Une dizaine de minutes plus tard, je me levai et posai mon assiette sur le bord du meuble de la cuisine, afin d'annoncer :
— Je vais me coucher, bonne nuit.
Je m'allongeai sur le matelas en me poussant au maximum vers la droite, afin de laisser de la place à mes sœurs. Au-dessus de ma tête, j'apercevais le ciel à travers les fentes dans le toit. Il était sombre, aussi noir que de l'encre et aucune étoile ne brillait. À vrai dire, je ne savais même pas ce qu'est une étoile, puisque je n'en avais jamais vu. La pollution était trop forte.

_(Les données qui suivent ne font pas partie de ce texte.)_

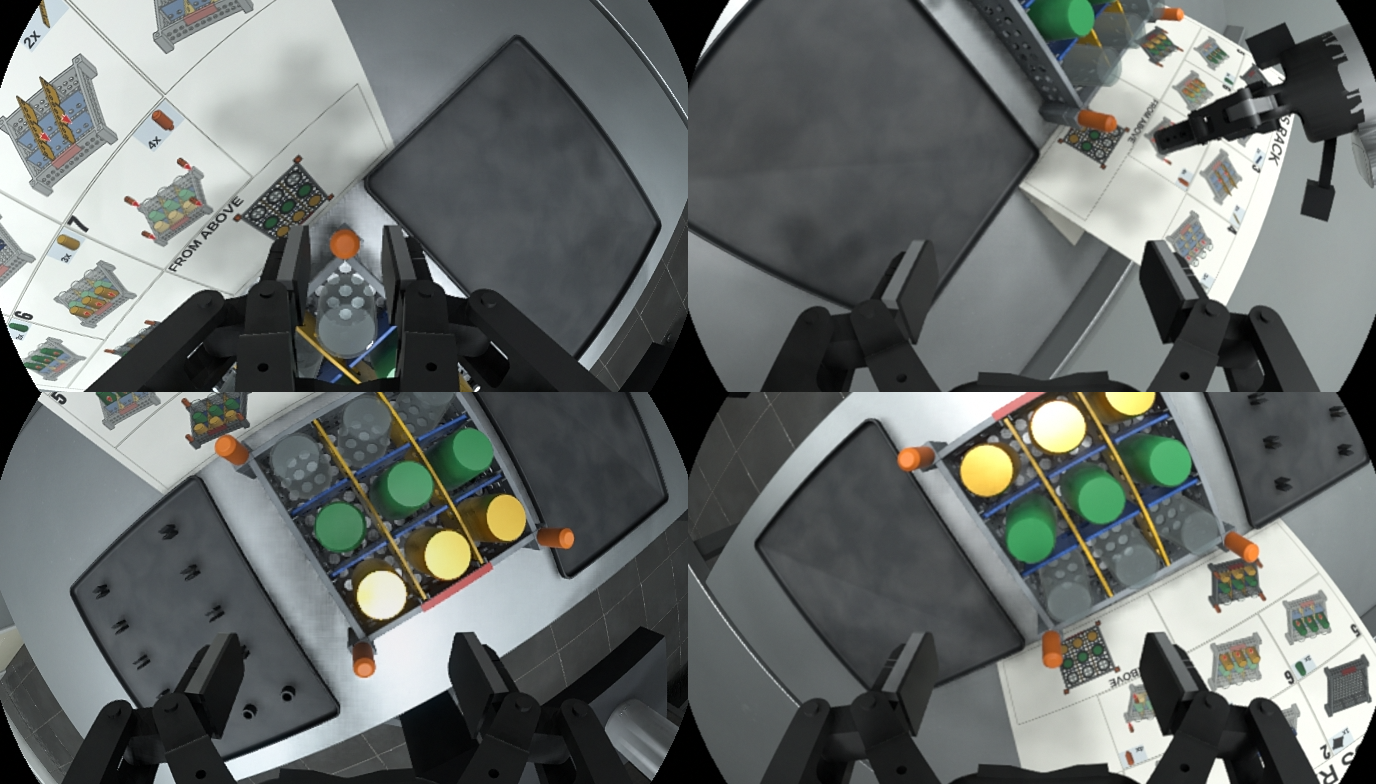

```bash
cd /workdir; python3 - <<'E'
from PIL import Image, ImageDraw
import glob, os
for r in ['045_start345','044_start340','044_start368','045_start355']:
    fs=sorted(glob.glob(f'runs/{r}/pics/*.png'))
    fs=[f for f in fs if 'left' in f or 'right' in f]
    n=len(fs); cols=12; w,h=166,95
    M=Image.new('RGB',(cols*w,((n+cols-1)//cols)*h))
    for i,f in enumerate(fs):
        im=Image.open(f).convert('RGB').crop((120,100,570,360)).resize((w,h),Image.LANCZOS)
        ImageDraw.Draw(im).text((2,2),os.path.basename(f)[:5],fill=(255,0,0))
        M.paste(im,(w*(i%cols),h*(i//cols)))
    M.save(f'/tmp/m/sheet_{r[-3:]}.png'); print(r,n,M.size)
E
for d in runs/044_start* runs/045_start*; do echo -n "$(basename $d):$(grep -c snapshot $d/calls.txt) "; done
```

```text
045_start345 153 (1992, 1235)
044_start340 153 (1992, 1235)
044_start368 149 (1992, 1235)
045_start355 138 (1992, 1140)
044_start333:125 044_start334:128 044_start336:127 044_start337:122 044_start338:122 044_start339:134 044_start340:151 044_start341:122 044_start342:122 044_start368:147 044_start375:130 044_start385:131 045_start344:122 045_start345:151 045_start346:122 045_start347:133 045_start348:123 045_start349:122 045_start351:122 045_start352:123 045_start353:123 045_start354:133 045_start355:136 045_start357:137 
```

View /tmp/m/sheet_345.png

D'après mon père, cela ressemblait à un point lumineux jaune, comme un petit soleil, mais j'avais du mal à l'imaginer. Peut-être que sur Terre, on en voyait. Rien que pour ça, j'aurais aimé y aller. Pour savoir comment était le monde qui m'entourait, au-delà des nuages noirs et de l'air au parfum de charbon.
Avec un frisson, je me rendis compte que demain, j'allais savoir. Demain. Un si petit mot, mais qui me paraissait si plein de promesses. Alors, intérieurement, moi aussi je me fis une promesse.
J'allais réussir le Test et j'allais vivre.